The statute does not require an individual to be at the scene and narrowly escape injury or death; it requires only that the defendant's conduct create the “specter of endangerment.” Coleman v. Commonwealth, 660 S.E.2d 687, 690 (Va. Ct. App. 2008) (quoting Tucker, 564 S.E.2d at 146) (finding that traveling at a high rate of speed through an unoccupied cul-de-sac and hitting a curb constituted endangerment). The person endangered can be the driver himself, the pursuing police officer, or anyone else traveling on the road who is placed at risk as a result of the defendant's actions. Phelps v. Commonwealth, 654 S.E.2d 926, 927 (Va. 2008).

Here, Patillo interfered with and endangered the operation of Detective Flores's vehicle. Patillo entered the intersection at approximately thirty miles per hour, disregarded a stop sign located on the corner, and traveled within five feet of Detective Flores's police cruiser. When Flores saw Patillo's vehicle coming toward him, he stopped on Spotsylvania, fearing that he would be rammed.
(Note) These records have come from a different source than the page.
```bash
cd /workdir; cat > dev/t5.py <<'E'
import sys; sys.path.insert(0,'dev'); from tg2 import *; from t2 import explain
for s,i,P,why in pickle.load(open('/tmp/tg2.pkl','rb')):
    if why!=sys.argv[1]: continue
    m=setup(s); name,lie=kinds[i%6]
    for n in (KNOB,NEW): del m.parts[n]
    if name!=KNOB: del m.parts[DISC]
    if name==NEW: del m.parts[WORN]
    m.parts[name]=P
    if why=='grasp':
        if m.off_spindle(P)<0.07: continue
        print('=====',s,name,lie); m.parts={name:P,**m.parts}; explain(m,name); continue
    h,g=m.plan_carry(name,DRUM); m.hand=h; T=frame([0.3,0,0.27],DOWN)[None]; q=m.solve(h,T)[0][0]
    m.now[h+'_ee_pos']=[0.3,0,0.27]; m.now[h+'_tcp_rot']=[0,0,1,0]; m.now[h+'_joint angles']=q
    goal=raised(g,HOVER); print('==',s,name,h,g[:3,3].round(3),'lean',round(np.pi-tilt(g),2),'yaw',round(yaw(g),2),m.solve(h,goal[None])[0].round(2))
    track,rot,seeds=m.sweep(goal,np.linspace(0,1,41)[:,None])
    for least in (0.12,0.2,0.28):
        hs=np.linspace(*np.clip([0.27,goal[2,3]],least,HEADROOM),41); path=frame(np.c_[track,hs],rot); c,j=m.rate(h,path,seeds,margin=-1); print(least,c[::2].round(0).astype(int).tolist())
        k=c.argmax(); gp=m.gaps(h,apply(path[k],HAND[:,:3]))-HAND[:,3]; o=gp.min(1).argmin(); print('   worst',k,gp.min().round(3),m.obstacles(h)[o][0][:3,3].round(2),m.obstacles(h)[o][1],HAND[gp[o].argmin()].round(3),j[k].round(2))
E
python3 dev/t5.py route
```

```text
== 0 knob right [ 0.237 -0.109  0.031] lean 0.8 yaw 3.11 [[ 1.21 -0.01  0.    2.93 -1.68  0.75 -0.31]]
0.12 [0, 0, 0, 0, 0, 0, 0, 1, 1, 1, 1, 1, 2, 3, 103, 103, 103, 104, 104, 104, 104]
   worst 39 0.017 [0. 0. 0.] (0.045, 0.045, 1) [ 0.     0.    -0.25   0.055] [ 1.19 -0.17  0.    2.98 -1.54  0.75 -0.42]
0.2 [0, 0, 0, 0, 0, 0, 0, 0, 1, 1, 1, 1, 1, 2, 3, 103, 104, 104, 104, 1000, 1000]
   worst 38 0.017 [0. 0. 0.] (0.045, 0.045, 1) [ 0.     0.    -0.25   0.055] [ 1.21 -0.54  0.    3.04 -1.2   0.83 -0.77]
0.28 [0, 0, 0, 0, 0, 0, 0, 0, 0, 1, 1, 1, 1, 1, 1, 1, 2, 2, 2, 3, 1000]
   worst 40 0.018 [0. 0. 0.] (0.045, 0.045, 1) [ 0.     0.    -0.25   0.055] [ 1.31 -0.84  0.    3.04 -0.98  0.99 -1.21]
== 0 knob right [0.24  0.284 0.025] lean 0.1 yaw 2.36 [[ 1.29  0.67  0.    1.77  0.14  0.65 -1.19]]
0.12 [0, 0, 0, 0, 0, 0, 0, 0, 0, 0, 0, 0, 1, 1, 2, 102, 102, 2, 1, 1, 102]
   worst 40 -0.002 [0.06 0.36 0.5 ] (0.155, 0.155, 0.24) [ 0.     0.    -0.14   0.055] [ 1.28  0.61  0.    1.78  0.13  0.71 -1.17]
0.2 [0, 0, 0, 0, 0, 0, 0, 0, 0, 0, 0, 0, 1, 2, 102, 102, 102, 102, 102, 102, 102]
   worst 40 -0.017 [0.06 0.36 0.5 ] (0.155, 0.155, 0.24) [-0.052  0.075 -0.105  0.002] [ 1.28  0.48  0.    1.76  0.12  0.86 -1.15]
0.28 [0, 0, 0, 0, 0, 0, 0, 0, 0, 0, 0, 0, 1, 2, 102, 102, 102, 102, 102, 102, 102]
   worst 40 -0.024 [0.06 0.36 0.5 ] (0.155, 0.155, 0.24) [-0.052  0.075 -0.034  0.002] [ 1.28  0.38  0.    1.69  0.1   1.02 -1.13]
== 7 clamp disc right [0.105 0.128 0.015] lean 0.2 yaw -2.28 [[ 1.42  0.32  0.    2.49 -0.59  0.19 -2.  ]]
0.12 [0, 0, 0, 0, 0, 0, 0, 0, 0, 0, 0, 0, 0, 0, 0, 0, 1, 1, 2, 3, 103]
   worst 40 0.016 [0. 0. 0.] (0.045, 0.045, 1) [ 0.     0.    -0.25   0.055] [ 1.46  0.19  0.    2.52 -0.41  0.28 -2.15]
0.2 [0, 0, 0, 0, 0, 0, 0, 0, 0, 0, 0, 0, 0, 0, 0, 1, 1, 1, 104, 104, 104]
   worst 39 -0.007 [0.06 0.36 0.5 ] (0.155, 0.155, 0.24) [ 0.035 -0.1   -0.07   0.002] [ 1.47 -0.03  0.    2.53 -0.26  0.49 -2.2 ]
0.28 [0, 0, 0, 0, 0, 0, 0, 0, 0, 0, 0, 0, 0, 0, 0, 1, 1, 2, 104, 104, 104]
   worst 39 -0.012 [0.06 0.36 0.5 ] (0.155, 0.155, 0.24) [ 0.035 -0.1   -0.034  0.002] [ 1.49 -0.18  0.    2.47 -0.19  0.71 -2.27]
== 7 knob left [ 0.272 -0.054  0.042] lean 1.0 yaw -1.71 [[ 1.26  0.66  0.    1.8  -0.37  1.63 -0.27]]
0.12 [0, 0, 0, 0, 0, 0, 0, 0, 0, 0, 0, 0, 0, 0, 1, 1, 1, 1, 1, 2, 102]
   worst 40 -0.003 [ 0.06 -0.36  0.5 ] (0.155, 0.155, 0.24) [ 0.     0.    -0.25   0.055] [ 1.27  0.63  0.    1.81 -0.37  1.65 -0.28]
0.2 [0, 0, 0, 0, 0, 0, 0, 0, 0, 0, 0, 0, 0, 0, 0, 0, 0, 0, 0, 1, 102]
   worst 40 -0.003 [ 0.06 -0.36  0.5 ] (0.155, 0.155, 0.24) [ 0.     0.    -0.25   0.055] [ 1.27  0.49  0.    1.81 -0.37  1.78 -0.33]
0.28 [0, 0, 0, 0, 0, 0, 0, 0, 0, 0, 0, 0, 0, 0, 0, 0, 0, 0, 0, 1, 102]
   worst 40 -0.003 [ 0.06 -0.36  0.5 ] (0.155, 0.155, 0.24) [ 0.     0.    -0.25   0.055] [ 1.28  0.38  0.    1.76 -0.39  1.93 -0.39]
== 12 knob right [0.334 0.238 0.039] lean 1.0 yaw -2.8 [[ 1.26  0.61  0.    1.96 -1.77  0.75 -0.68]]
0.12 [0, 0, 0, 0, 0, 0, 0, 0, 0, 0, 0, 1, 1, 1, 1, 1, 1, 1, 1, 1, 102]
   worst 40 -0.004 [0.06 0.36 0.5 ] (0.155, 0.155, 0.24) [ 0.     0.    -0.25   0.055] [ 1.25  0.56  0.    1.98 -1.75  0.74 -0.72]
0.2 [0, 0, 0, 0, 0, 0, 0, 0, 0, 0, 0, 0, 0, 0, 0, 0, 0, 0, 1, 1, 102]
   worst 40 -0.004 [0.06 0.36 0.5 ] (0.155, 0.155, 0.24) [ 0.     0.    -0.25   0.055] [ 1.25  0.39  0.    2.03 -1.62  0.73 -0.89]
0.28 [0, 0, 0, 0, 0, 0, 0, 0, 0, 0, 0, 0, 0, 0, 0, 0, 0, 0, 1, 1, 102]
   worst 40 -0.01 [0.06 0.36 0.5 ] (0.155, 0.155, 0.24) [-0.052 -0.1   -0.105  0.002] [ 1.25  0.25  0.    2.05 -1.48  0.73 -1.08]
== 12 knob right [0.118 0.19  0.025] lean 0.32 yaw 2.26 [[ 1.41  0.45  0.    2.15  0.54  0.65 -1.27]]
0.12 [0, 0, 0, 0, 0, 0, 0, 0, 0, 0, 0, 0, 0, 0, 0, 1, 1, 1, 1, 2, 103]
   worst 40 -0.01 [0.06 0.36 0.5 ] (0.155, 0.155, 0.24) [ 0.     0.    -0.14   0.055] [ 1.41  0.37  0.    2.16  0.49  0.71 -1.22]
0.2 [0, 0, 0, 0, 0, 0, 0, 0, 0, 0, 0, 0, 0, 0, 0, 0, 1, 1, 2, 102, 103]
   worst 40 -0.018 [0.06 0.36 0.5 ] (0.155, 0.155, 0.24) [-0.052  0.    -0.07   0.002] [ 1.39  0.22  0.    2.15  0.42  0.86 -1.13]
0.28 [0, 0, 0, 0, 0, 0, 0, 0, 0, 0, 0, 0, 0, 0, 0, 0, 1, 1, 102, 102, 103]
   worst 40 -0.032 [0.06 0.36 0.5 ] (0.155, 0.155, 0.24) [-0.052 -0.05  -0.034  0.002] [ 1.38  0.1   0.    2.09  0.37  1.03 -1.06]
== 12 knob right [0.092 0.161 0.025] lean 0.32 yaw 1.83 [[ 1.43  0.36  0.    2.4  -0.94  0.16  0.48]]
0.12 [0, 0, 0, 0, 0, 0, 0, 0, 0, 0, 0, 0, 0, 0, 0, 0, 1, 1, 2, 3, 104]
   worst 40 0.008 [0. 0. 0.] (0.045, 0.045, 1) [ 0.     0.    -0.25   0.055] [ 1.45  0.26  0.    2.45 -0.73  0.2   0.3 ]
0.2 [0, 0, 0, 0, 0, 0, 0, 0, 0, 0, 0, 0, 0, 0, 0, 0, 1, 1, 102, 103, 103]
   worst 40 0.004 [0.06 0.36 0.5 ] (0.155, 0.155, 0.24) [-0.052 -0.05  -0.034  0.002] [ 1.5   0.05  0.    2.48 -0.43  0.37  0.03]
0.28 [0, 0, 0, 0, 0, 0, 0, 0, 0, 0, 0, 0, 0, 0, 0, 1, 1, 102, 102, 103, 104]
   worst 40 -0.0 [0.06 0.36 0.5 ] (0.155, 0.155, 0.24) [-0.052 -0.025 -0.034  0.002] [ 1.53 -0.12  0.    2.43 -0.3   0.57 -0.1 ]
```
Although Patillo contends that Flores was not forced to “swerve, brake, or take any action to avoid a collision,” Appellant's Br. at 17, and therefore was not endangered, the district court was unconvinced, stating, “[A]nybody who thinks he's going to be rammed is going to remain where he is to protect himself.” J.A. 87-88.

We hold that the district court did not abuse its discretion in concluding that Patillo committed the offense of felony eluding, in that Patillo's conduct endangered and interfered with the operation of Flores's vehicle. We also agree with the district court that Patillo's conduct posed a significant risk to the safety of others, including himself. By driving through an intersection at thirty miles per hour, without stopping at the stop sign, Patillo endangered anyone traveling on the road that night, including other drivers, pedestrians, and cyclists. The district court aptly described the “specter of endangerment”: “[Patillo] flew across the intersection without stopping thereby endangering anybody who was coming down the street, any car who was coming down the street and himself.” J.A. 88. And that Patillo struck a parked SUV serves as further proof that he endangered himself. Id.

Although Patillo accurately contends that Virginia courts have yet to find that running a stop sign, without more, constitutes felony eluding, that is not what happened here. Instead, Patillo reversed down Ford Avenue at a high rate of speed, made a reverse turn onto Spotsylvania, and traveled in reverse for forty to fifty yards before driving back through the intersection at thirty miles per hour.

Moreover, Patillo does not cite to a single case showing that his conduct is insufficient to support a finding of endangerment. Without such precedent he cannot show that the district court abused its discretion.


We affirm the district court's judgment. We dispense with oral argument because the facts and legal contentions are adequately presented in the materials before the court and argument would not aid the decisional process.